To accomplish this, the hospital aligned the efforts of three entities: its specialized healthcare laundry – Logan’s Healthcare Linen and Uniform Rental of Shelbyville, Ky.; a Chicago-based innovator of infection prevention products, service and training – UMF Corporation; and CRMC’s ES staff responsible for OR processing.

“Logan’s is an HLAC-accredited laundry,” Sibley says, referring to the Healthcare Laundry Accreditation Council. “Accreditation means Logan’s processes our linens and textiles based on the highest professionally recognized (AORN Seal of Recognition™) standards for patient safety and infection prevention.”

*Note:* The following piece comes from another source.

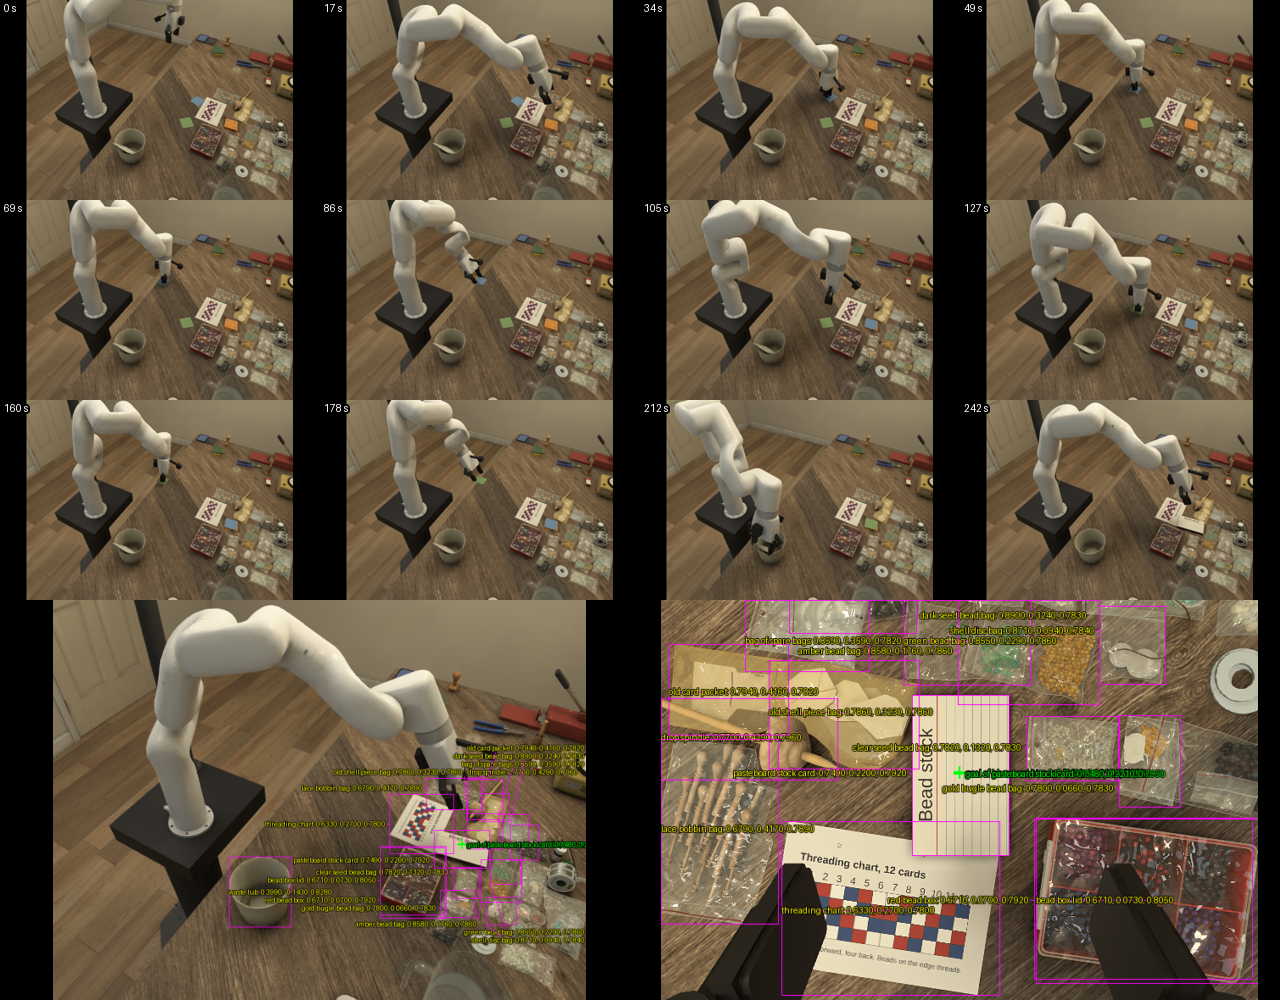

UMF Corporation is the developer of the nationally recognized PerfectCLEAN® Operating Room Processing & Checklist System. “Like HLAC’s standards, this program has been awarded the AORN Seal of Recognition,” Sibley says, referring to the Association of periOperative Registered Nurses, a national nonprofit organization representing more than 160,000 OR nurses. “AORN recognition means the program has undergone thorough review by AORN and meets the guidelines of the AORN Perioperative Standards and Recommended Practices. It confirms the program has met AORN standards of excellence in safe patient care in the OR.”

The beneficiary of the PerfectCLEAN OR program is CRMC’s ES staff responsible for OR processing. “Through intensive training provided by UMF Corporation, team members learn best practices for how these rooms are processed to ensure the OR readiness for emergency surgery, or prior to any kind of surgery, between all surgeries, and at the end of every day,” Sibley says.

As part of the training, the ES team also learns how to use PerfectCLEAN-branded, high performance micro-denier products. These products are provided by – and processed by – Logan’s, the healthcare launderer.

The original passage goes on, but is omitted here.